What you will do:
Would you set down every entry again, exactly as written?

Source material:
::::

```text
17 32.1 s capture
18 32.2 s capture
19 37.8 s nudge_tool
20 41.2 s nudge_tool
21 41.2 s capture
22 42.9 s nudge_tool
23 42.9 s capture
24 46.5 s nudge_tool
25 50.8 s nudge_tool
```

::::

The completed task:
```text
17 32.1 s capture
18 32.2 s capture
19 37.8 s nudge_tool
20 41.2 s nudge_tool
21 41.2 s capture
22 42.9 s nudge_tool
23 42.9 s capture
24 46.5 s nudge_tool
25 50.8 s nudge_tool
```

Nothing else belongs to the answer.